Find the square root of :
`0.023104`

To find the square root of \(0.023104\) using the long division method, we can follow these steps: ### Step 1: Pair the digits First, we will pair the digits of the number starting from the decimal point. We can write \(0.023104\) as \(0.02 | 31 | 04\). ### Step 2: Set up for long division We will set up for the long division method. The first pair is \(0\) (from the left of the decimal point). ### Step 3: Find the largest square The largest square less than or equal to \(0\) is \(0\). So, we write \(0\) above the line. \[ \begin{array}{r|l} 0 & 0.023104 \\ \hline 0 & 0 \\ \end{array} \] ### Step 4: Subtract and bring down the next pair Subtract \(0\) from \(0\) to get \(0\), and then bring down the next pair \(02\). ### Step 5: Find the next digit Now we have \(02\). The next digit is \(0\). We double the number above the line (which is \(0\)), giving us \(0\). We need to find a digit \(x\) such that \(0x \times x \leq 2\). The largest \(x\) is \(1\) because \(1 \times 1 = 1\). \[ \begin{array}{r|l} 0.1 & 0.023104 \\ \hline 0 & 0 \\ 1 & 1 \\ \end{array} \] ### Step 6: Subtract and bring down the next pair Subtract \(1\) from \(2\) to get \(1\), and bring down the next pair \(31\), making it \(131\). ### Step 7: Find the next digit Now we have \(131\). We double the number above the line (which is \(1\)), giving us \(2\). We need to find a digit \(y\) such that \(2y \times y \leq 131\). Testing \(y = 5\): \[ 25 \times 5 = 125 \quad (\text{which is less than } 131) \] So we write \(5\) above the line. \[ \begin{array}{r|l} 0.15 & 0.023104 \\ \hline 0 & 0 \\ 1 & 1 \\ 25 & 125 \\ \end{array} \] ### Step 8: Subtract and bring down the next pair Subtract \(125\) from \(131\) to get \(6\), and bring down the next pair \(04\), making it \(604\). ### Step 9: Find the next digit Now we have \(604\).
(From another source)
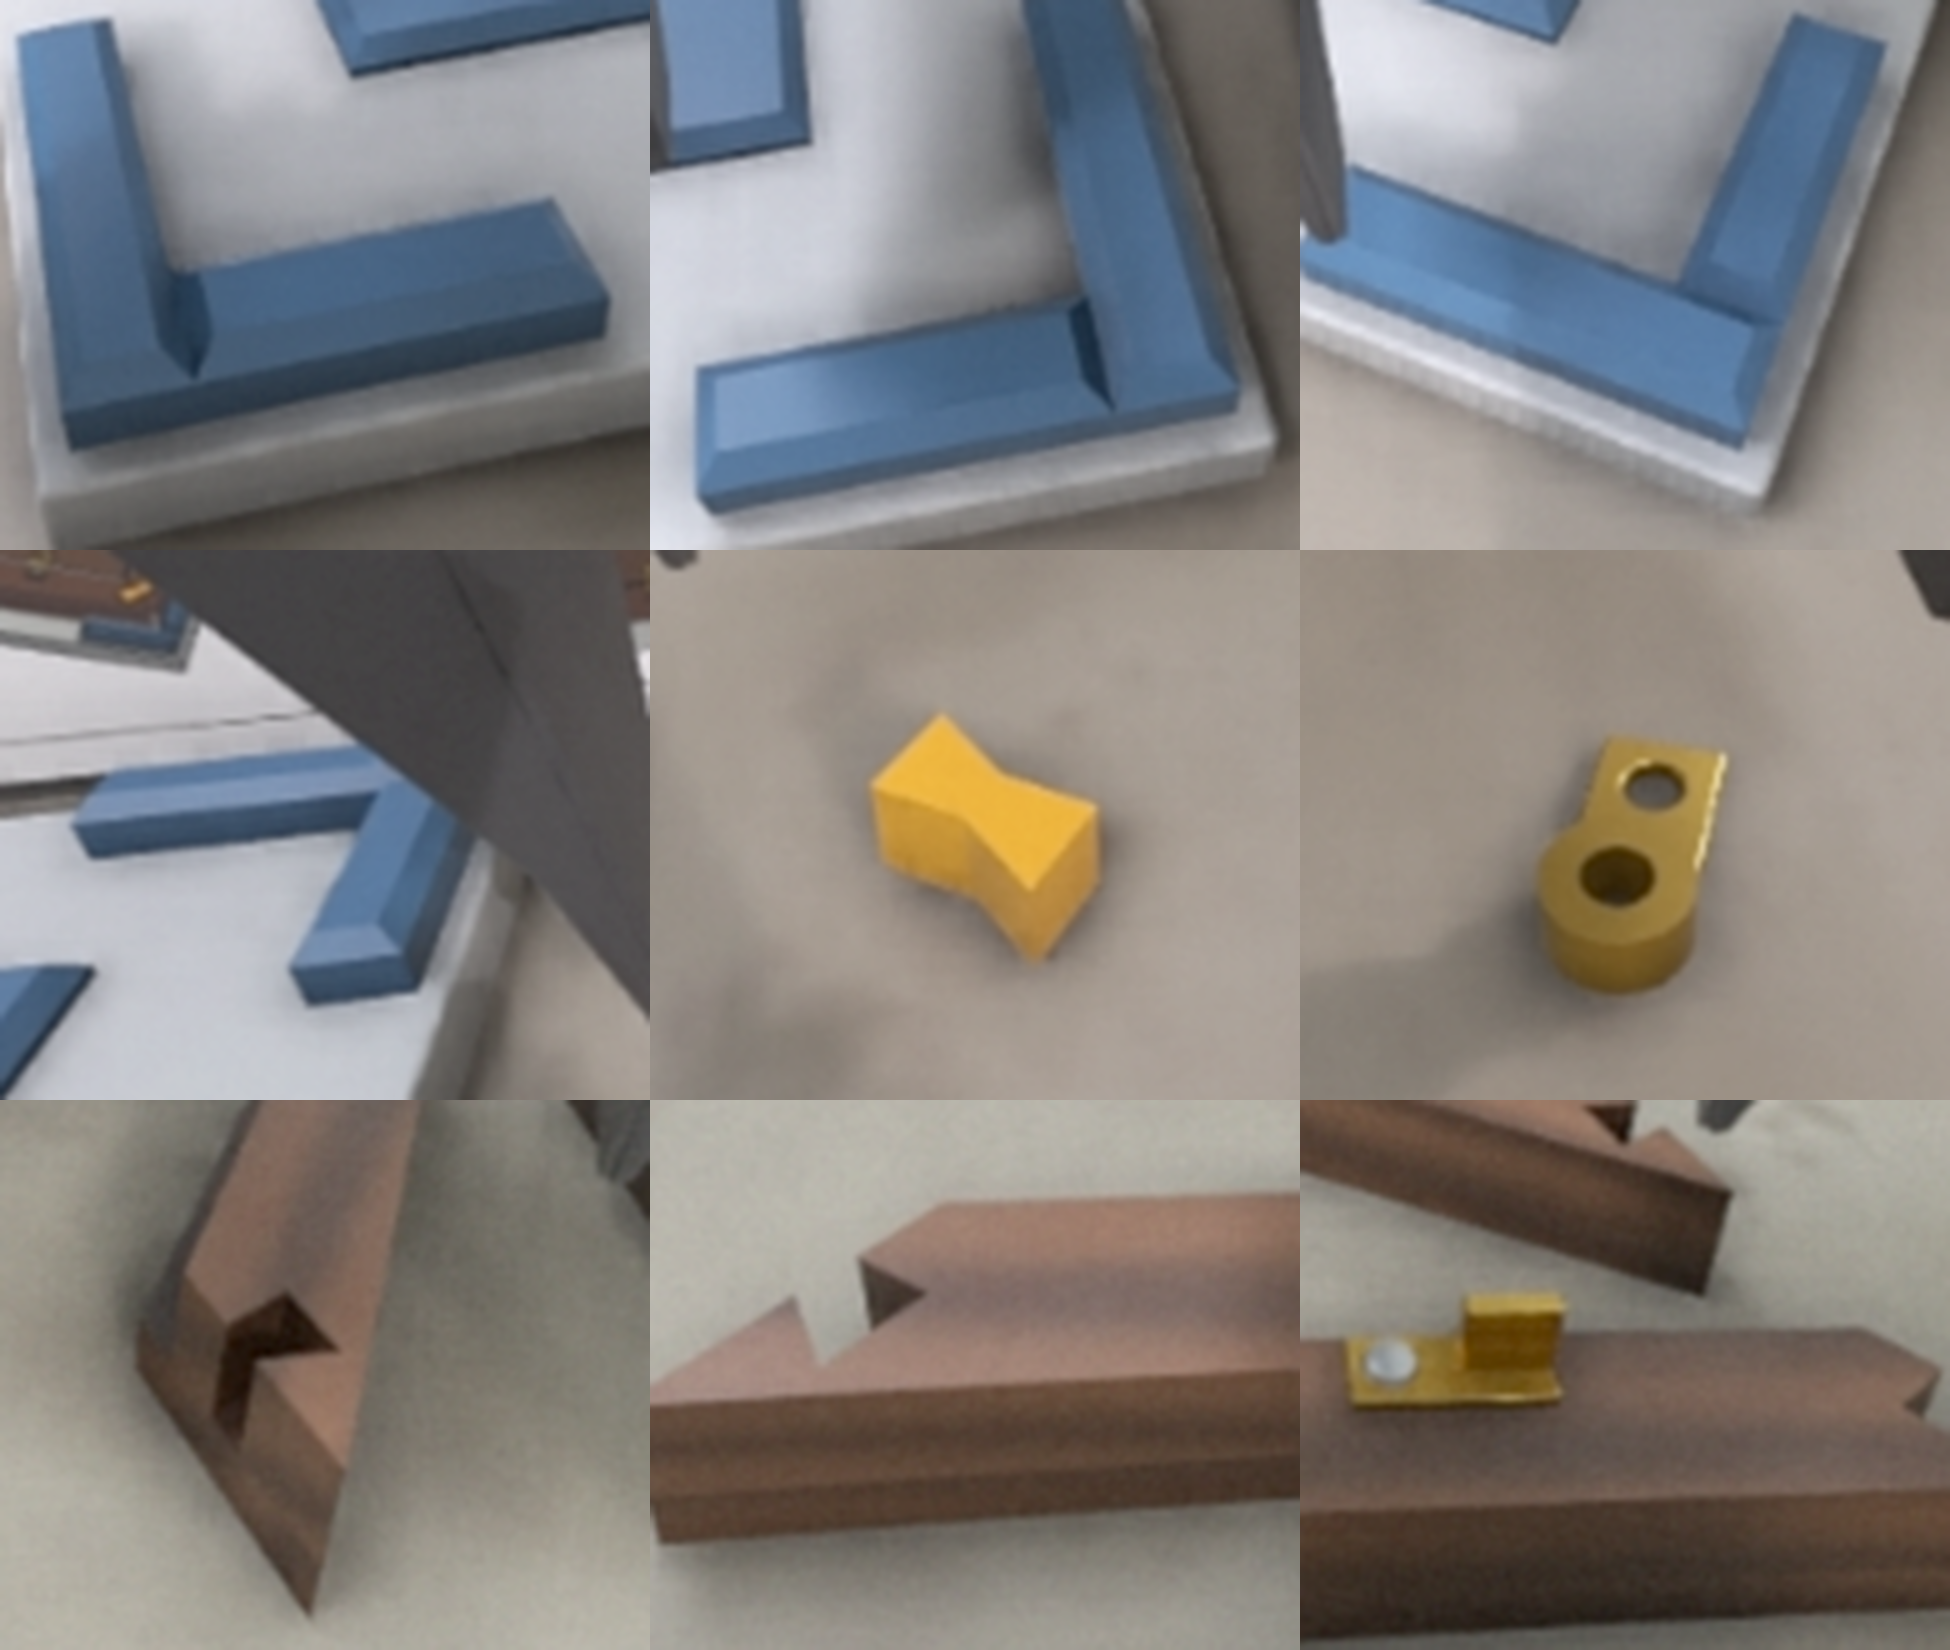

We double the number above the line (which is \(15\)), giving us \(30\). We need to find a digit \(z\) such that \(30z \times z \leq 604\). Testing \(z = 2\): \[ 302 \times 2 = 604 \quad (\text{which is equal to } 604) \] So we write \(2\) above the line. \[ \begin{array}{r|l} 0.152 & 0.023104 \\ \hline 0 & 0 \\ 1 & 1 \\ 25 & 125 \\ 302 & 604 \\ \end{array} \] ### Final Result After completing the long division, we find that the square root of \(0.023104\) is \(0.152\).